Contribution towards SOLAS National Annual Report

compiledby:______
Notes:
Reporting Period is January 2014 – December 2014

For the list of National Representatives please see the list provided in the email

1. Scientific highlights
Describe 1 or 2 scientific highlights with a title, a text (max. 200 words), a figure with legend and full references for each highlight. Please focus on results that would not have happened without SOLAS.
Example to be deleted:
Nordic seas ice free during glaciation
New maps showing the temperature of the sea surface at the height of the last ice age 23,000 to 19,000 years ago are helping scientists improve climate models’ ability to predict future climate change [Fig]. The results – part of IGBP’s Past Global Changes project – show that even at the coldest point of the last ice age, Nordic seas remained ice-free during the summer.
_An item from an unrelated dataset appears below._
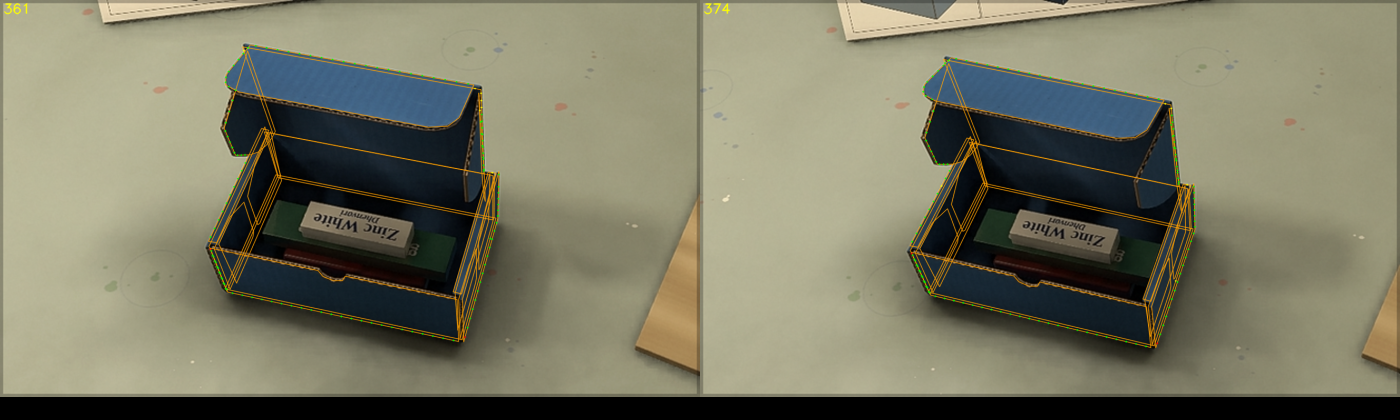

The research, which appeared in the journal Nature Geoscience, provides new insight into the sensitivity of the Earth’s climate system, and will help improve existing climate models. The project, called the Multiproxy Approach for the Reconstruction of the Glacial Ocean Surface, or MARGO, pulled together the work of around 50 specialists in the ancient climate. These experts combined 696 estimates of sea surface temperature from different methods in different areas into a single map. [1]
1. MARGO Project Members (2009) Constraints on the magnitude and patterns of ocean cooling at the Last Glacial Maximum. Nature Geoscience 2: 127 – 132.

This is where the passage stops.